Other standouts include the Young-inspired High Wire, the Jerry Lee Lewis boogie Ain’t Young Ain’t Pretty, the Memphis-brass shuffle Lettin’ Go of Hangin’ On and the Ry Cooder-esque title track, a not-so-thinly-veiled look at the firmament that is the music business. “It’s about my experience pitching to Music Row. It’s about the lip service and bromides ya hear from all quarters. About living on the outside looking in. It’s about talking some trash and being OK doing my own thing,” admits Wayne.

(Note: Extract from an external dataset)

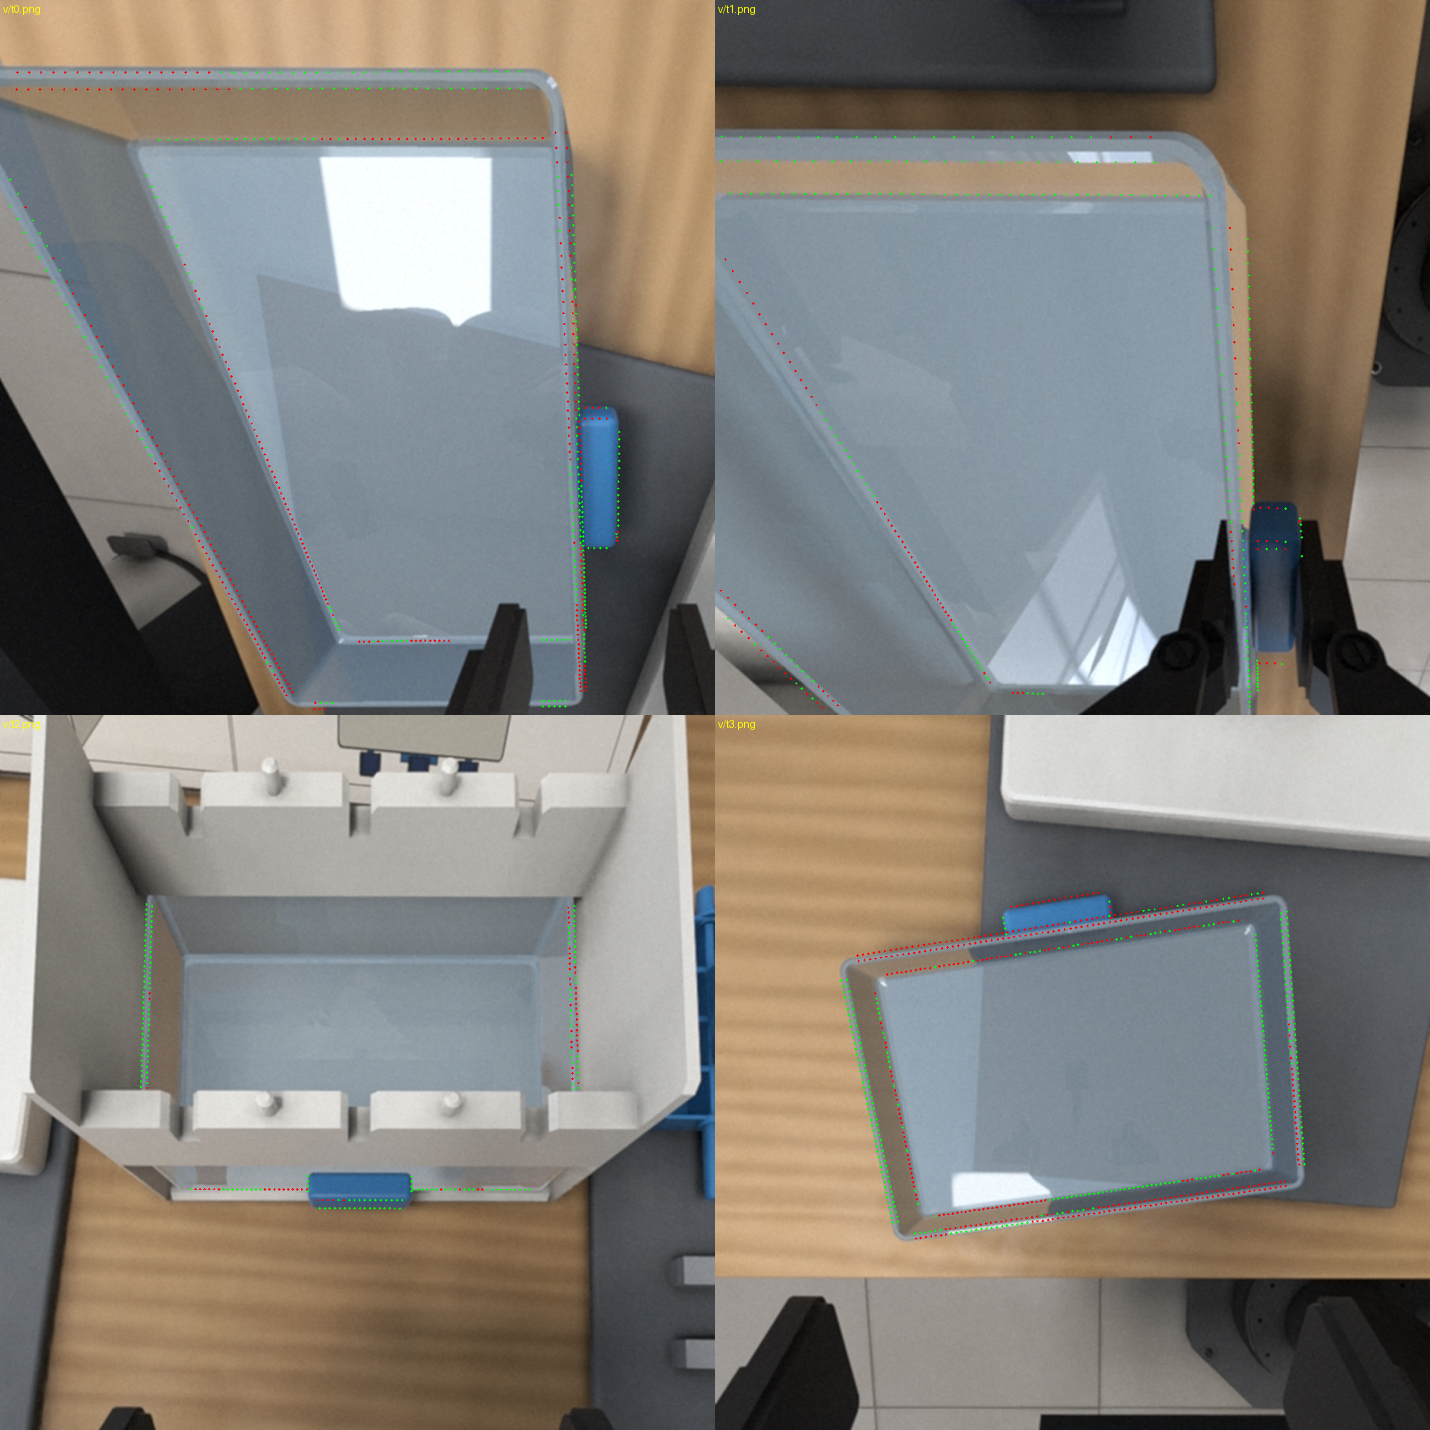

Coyote marks his second collaboration with producer Dennis. The pair first worked together on his 2019 EP Ragged, which contained the Rolling Stones-flavored Partner in Crime. For the new recording, Dennis once again enlisted some of Nashville’s finest, including keyboardist Lee J. Turner (Darius Rucker, Bo Bice, Miranda Lambert), pedal steel player Mike Daly (Hank Williams Jr., Travis Tritt), Tim Lorsch (fiddle, cello) and vocalist Madison Hardy Dennis.
After two years of writing, recording, and the occasional zoom excursion, Wayne is ready to bring the songs to life at a special record release show this spring with the cast and crew from Coyote. The journeyman is eager to throw back his head and howl.